Our New Strategic Plan - What's next for FSRH?
Date: 04 Dec 2019
Author: Federico Moscogiuri

Federico Moscogiuri, our outgoing interim CEO reflects on our journey over the last 12 months and looks ahead to our future priorities.
“If you want to go fast, go alone. If you want to go far, go together ”
Every new strategy involves a new journey. There is a journey in arriving at the strategy itself, and then there is a journey in making it happen – in turning the strategy from a nice-looking document to something that genuinely guides our work as an organisation on a day-to-day basis, allowing us to be as effective and impactful as possible.
Journeys of this kind are not as simple as going from A to B: they involve a gradual process of reflection, development and self-affirmation. Our new strategic plan is more than just a document - it is an ongoing point of reference for a more focused, more effective way of working.
A driver of transformational change
As well as being a focal point for what we do, the strategic plan will be a driver of transformational change across the organisation, helping to forge and shape a positive culture of continuous improvement throughout the next five years. It is ambitious, but realistic. Above all, it has been genuinely co-produced by all parts of the FSRH, involving many conversations among staff, Trustees, Officers and Council members over more than 12 months.
As a result of embarking on this journey, I feel that we’ve already grown as an organisation, and experienced some of that transformational change which the strategic plan aims to capture and convey.
“Our new strategic plan is a driver of transformational change across the organisation, helping to forge and shape a positive culture of continuous improvement throughout the next five years.”
Our areas of focus
The very first line of our strategic plan states that sexual and reproductive healthcare is a human right. Our vision and mission make it clear who we are and what our purpose is. Our five focus areas reflect and underpin the three key elements of what we feel is the solution to the challenge we seek to address:
- Skilled-up healthcare professionals who are fully equipped to deliver high-quality, person-centred SRH care
- A healthcare system that regards SRH as important and is capable of delivering co-ordinated, person-centred SRH care across the country and across the life course
- A population which is health-literate in SRH and able to access high-quality care.
The focus of our work will continue to remain on the first of these, as our core work, and the area where we feel we can make the biggest impact. But the education and training of healthcare professionals is not an end in itself: it is a means to achieve better outcomes and better access to high-quality SRH care for more people, particularly where the need is greatest.
So it is important to continue to raise awareness and influence decision-makers, and grow the SRH community in the broadest sense. We are experts and we are educators, but we are also thought-leaders and catalysts for change.

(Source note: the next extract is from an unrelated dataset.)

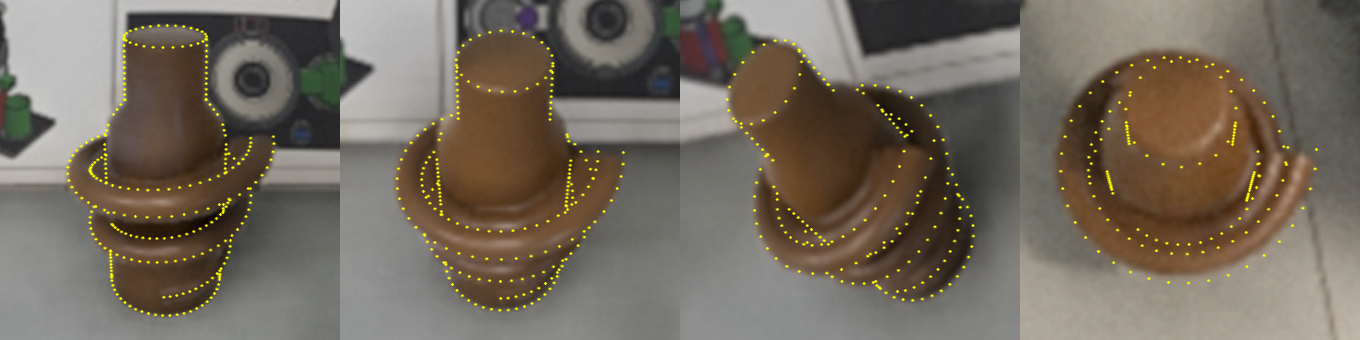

Our cross-cutting enablers, which include digital transformation, good governance and financial sustainability, underpin everything we do. They are key to achieving the transformational potential of our plan. Ultimately, these are the factors which will make the biggest difference to our work in the longer term because they speak to our organisational culture, and they describe what kind of organisation we want to be in five years’ time. We have already begun making good progress against many of these.
Our new FSRH organisational values
Last but certainly not least, our strategic plan for the first time shares our new organisational values, which were also produced and agreed collectively.
We care.
We collaborate.
We enable.
We include.
We strive.
Each of these headings genuinely reflects our ethos as an organisation and as a specialty, and describes the organisation we want, and need, to be. The fact that it took very little time to agree on these - and present them in a very simple and attractive (and brand-friendly!) diagram - reflects how much we are already in sync and ready for the next five years as an organisation.
“We care. We collaborate. We enable. We include. We strive. Each of these values genuinely reflects our ethos as an organisation and as a specialty, and describes the organisation we want, and need, to be.”
There are and will continue to be many challenges ahead of us over the coming years, to achieve our vision and deliver our mission . But we have identified and armed ourselves with what we need in order to do so. There is much that we have achieved already, and many opportunities before us now.
I have no doubt that if we remain committed to achieving what we have collectively captured and articulated in our strategic plan, we will become a stronger, more resilient organisation. It will enable us to scale new and ever greater heights in the coming years, amplifying our voice and maximising our impact.
As for me, it’s off to pastures new in the new year, but it’s been a real pleasure being Interim CEO of the FSRH for the past year, and I wish everyone at the Faculty all the very best as they embark on this new journey into 2020, and beyond.